Volcàns de la Garrotxa










El Dios de la lluvia llora sobre México        

De pronto oyóse por la parte de fuera un gran barullo y vocerío de la multitud; se oían gritos de asombro. Todos extendían sus bra­zos hacia poniente...
En la obscuridad de la noche veíanse grandes llamaradas, lejos, muy lejos, en el horizonte. Unas llamaradas monstruosamente altas, como una espiga gigantesca de fuego. Los tlascaltecas se inclinaban hacia aquel fuego y los sacerdotes hacían oscilar sus incensarios. El vocerío iba creciendo. Mesa, el artillero, inclinóse hacia Cortés:
-Augusto señor: Así era el aspecto del Vesubio cuando nos ba­tíamos frente a Nápoles.
En efecto; era el Popocatepetl. Los dioses estaban sedientos y ­pedían víctimas. Los españoles reanudaron el banquete. Solamente Ordaz quedó fuera mirando como hechizado aquella luz lejana. A medianoche fue a Cortés y le dijo:
-Señor. Te pido ayuda y permiso para realizar mi proyecto...
-Con todo mi corazón, don Diego.
-He contemplado largamente ese fuego que Mesa llama la fra­gua de Vulcano. Si vuestra merced no se opone a ello quisiera irlo a ver de cerca. Nunca he tenido ocasión de ver nada igual, así que estoy lleno de curiosidad y admiración. No será nada que redunde en desdoro o vergüenza para Castilla si mañana al amanecer parto para escalar la cima del volcán.

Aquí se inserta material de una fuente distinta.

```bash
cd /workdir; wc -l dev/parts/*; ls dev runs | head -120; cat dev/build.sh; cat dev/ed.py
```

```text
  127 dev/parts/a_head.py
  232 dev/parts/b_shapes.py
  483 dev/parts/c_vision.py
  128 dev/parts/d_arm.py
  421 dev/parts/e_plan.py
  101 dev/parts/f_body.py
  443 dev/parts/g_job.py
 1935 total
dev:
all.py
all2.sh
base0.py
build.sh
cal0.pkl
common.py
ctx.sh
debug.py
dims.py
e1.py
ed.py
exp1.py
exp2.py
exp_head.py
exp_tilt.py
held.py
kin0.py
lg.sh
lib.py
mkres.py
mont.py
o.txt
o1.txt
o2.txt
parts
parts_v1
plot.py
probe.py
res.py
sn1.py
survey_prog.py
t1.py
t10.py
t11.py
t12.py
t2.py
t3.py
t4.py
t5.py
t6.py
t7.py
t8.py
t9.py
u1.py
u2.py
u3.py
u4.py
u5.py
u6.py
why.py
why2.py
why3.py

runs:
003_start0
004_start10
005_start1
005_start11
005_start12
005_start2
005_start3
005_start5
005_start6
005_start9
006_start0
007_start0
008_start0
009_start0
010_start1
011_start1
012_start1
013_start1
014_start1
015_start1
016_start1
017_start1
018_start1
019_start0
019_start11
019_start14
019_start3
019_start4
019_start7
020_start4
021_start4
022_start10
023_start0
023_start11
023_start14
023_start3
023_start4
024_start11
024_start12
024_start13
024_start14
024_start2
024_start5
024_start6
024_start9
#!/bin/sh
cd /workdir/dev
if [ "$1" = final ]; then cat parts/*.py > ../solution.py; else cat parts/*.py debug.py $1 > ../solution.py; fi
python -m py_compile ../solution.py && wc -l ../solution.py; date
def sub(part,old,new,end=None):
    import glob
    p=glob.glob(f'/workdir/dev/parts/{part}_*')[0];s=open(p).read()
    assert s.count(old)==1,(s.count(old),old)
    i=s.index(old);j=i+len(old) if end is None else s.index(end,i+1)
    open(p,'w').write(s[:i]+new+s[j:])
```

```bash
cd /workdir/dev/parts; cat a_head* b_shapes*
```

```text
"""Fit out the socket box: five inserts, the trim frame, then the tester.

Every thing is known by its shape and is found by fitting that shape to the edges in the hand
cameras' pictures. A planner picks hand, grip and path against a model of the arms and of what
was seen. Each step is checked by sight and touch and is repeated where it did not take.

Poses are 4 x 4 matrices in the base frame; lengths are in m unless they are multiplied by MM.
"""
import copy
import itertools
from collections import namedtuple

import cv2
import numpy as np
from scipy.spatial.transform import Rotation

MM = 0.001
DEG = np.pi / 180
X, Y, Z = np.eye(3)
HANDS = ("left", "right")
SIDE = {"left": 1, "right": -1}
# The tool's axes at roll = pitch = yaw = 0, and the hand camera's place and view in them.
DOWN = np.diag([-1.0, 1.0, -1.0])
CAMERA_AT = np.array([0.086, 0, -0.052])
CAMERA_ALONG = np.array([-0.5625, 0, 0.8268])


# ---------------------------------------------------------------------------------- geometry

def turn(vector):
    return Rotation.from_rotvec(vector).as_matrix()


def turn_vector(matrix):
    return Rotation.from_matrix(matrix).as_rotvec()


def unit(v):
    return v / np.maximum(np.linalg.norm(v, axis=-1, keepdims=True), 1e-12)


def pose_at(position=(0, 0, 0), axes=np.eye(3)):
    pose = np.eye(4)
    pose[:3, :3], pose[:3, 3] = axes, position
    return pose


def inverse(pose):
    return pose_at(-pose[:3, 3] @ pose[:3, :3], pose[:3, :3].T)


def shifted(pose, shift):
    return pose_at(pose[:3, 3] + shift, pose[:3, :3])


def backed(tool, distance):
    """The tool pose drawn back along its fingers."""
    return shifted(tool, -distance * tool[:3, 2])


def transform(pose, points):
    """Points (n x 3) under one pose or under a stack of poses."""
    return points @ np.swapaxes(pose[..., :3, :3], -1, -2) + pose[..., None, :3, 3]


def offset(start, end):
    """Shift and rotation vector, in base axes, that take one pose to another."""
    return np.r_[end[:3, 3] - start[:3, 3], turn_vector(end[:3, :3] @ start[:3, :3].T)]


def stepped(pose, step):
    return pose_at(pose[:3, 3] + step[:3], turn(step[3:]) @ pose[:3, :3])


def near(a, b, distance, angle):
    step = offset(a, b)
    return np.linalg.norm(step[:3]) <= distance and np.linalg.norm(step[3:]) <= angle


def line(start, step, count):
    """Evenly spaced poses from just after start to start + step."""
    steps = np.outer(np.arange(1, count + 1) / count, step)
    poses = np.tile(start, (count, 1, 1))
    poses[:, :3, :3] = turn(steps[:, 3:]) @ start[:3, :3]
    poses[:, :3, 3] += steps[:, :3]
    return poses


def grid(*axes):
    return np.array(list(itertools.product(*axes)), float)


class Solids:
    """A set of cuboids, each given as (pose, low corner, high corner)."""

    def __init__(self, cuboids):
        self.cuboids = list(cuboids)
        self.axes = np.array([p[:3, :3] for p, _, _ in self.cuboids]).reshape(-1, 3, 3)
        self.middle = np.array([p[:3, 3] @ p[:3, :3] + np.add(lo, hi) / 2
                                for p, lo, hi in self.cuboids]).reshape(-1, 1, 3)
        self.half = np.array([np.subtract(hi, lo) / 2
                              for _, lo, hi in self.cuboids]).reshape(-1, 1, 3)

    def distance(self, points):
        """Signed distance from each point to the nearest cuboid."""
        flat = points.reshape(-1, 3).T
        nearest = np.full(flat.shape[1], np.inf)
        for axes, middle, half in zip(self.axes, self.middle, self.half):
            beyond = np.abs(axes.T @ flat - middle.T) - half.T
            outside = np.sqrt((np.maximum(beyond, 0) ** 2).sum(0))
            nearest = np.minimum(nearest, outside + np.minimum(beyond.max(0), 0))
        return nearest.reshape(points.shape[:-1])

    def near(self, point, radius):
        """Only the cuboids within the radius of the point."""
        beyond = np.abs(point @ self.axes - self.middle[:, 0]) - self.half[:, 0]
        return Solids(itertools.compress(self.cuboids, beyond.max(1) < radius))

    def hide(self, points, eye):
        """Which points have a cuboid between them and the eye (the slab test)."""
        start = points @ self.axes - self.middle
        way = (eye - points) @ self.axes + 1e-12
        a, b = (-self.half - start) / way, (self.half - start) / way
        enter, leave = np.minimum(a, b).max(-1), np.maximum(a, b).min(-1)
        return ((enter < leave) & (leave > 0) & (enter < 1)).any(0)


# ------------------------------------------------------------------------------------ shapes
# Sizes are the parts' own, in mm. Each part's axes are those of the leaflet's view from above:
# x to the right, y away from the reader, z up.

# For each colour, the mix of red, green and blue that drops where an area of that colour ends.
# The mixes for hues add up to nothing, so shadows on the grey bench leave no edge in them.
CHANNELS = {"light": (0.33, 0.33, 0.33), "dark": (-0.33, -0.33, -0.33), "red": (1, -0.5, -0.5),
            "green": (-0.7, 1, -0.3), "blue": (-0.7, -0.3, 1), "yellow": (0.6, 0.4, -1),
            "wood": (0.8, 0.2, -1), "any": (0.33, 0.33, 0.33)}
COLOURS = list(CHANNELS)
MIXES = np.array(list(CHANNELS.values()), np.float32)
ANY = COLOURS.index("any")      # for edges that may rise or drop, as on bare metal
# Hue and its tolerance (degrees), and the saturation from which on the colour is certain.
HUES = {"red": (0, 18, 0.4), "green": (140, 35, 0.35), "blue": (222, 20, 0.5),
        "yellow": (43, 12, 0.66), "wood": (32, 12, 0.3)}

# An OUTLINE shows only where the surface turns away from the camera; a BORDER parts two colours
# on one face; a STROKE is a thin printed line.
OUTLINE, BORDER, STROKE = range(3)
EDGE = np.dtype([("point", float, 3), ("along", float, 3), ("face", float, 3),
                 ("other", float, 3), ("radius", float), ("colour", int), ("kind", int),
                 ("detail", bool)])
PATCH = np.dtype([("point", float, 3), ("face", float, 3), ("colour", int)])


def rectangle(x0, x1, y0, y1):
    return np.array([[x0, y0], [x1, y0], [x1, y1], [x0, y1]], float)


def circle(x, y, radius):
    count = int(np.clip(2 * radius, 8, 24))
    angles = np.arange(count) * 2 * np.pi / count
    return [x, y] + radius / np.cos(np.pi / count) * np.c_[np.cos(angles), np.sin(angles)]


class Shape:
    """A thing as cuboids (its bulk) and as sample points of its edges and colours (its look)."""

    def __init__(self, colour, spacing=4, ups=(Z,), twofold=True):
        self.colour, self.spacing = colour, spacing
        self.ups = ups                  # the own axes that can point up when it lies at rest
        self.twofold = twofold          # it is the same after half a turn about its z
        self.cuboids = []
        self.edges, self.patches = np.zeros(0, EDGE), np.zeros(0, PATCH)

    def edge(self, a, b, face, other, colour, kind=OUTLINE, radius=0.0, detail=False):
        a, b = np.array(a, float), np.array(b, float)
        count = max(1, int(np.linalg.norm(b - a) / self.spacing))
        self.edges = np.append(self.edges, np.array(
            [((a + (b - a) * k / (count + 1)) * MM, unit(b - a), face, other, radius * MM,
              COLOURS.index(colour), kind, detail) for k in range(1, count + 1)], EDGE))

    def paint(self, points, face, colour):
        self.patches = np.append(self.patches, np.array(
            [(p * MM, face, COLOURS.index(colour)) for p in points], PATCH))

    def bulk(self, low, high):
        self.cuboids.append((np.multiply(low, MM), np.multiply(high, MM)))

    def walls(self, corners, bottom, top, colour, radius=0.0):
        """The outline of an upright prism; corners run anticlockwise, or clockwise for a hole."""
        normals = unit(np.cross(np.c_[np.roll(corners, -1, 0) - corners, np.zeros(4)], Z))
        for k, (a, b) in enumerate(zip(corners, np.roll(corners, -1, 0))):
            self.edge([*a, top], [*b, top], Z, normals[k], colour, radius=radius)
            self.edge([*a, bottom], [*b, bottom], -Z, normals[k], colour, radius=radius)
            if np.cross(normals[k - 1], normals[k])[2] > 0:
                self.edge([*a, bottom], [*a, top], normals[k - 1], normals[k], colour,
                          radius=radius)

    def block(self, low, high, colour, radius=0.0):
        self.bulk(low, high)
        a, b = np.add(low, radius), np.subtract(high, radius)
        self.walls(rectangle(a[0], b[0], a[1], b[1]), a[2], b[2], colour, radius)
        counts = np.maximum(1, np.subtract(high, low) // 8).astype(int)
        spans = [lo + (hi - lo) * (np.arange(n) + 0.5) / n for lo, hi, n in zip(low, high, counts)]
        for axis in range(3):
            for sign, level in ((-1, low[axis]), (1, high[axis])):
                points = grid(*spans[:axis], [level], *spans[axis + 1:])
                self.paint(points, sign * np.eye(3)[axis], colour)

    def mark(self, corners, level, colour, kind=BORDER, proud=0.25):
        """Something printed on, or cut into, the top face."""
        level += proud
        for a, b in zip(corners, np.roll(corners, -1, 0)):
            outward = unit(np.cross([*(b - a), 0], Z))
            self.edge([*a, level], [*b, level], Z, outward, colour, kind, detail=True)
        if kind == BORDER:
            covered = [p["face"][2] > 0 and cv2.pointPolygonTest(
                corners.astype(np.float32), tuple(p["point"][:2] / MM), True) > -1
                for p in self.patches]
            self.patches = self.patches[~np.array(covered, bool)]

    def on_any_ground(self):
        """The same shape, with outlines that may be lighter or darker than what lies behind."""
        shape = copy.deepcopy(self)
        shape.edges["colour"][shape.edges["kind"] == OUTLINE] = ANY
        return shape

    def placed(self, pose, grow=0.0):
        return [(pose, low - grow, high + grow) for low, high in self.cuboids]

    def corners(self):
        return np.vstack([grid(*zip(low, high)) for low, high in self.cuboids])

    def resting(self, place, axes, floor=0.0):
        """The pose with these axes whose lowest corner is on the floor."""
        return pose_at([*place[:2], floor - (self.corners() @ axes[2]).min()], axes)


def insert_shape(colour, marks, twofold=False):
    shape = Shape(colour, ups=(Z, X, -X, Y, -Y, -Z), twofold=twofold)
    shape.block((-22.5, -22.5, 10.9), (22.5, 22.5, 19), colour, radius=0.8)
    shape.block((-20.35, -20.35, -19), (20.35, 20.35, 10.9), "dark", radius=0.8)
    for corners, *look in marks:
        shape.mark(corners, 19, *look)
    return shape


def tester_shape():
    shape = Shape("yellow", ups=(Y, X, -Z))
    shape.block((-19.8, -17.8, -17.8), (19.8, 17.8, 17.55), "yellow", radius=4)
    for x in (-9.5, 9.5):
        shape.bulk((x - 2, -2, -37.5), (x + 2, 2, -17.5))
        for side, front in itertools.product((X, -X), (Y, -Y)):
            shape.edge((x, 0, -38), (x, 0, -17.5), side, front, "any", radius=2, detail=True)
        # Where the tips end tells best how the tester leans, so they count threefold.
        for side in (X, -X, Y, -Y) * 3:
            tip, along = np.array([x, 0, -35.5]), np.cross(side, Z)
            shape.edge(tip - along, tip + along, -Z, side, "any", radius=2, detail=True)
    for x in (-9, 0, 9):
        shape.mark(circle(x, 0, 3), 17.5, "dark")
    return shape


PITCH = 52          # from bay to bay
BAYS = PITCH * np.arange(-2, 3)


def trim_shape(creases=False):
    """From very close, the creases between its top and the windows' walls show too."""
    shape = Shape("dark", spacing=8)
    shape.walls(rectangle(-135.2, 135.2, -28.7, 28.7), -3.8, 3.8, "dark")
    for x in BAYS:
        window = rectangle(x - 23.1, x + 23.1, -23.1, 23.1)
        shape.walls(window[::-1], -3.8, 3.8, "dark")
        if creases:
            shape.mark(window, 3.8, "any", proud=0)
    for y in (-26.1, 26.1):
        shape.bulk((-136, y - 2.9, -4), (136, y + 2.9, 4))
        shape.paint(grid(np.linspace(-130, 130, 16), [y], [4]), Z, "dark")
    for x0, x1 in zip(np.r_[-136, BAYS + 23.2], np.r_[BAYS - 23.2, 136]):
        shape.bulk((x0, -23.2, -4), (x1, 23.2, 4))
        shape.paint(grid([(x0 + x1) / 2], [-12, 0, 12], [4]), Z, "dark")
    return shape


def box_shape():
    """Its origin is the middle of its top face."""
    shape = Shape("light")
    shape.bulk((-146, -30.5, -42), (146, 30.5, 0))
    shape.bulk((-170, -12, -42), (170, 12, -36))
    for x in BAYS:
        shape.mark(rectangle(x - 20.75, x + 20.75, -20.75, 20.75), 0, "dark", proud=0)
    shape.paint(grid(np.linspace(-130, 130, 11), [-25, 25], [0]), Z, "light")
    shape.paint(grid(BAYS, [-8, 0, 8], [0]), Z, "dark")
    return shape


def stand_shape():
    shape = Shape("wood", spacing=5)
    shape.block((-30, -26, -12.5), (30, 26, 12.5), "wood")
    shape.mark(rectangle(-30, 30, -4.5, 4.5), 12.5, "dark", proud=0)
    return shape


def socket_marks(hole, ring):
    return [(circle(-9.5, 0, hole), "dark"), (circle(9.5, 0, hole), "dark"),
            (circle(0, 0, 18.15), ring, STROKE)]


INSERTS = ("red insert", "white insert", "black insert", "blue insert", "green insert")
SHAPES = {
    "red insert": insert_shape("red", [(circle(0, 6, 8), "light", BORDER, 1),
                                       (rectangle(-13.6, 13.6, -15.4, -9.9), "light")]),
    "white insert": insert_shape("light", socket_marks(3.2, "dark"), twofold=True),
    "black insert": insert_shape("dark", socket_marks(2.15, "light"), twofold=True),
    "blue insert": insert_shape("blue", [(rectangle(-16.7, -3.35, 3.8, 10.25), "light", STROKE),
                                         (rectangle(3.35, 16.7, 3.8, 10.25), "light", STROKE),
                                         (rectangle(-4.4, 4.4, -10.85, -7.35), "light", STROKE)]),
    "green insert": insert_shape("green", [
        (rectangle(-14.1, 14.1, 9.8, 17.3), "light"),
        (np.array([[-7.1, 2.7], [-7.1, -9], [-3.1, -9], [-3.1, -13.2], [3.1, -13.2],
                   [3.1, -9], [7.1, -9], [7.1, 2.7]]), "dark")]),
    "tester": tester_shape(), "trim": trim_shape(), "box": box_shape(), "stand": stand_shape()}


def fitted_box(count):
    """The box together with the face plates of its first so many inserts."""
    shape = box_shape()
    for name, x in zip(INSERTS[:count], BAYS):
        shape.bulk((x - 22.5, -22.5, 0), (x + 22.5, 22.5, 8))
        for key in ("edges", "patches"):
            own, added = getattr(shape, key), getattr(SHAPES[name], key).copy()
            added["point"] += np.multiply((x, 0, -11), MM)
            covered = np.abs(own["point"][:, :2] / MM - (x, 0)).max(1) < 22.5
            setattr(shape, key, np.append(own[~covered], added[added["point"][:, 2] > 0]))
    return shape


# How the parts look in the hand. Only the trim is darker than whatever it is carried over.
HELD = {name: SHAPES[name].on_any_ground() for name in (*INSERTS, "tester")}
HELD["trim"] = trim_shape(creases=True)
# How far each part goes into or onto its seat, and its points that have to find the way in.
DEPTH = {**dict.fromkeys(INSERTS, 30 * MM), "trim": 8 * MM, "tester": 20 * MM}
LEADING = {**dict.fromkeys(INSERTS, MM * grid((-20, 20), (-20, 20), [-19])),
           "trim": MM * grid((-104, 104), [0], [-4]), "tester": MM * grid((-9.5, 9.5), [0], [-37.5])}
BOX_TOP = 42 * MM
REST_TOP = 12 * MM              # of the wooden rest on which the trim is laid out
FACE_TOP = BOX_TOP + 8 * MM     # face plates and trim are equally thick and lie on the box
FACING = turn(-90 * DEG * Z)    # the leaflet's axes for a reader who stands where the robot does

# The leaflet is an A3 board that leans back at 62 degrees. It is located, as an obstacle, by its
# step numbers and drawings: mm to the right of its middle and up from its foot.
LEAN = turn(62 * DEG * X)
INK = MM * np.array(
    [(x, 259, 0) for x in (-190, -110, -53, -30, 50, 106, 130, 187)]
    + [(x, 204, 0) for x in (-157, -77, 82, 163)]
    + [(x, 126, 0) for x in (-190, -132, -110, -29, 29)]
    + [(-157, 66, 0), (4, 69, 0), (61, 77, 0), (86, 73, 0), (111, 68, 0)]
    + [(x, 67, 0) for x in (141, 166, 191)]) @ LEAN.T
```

-Hablad con los guías, don Diego. Si creéis que no hay peligro en ello para vuestra vida; si no ha de significar descrédito para nues­tros hombres y si así queréis iluminar vuestra alma, hágase conforme a vuestros deseos y suceda todo según la voluntad de Dios. ¿Quién podría oponerse?
*** 
El guía miró temeroso el ligero calzado español. No se podía dar a entender con palabras; pero hizo señas y señaló las gruesas suelas de sus sandalias. Ordaz no le hizo el menor caso. Un indio fue car­gado con tocino y pan.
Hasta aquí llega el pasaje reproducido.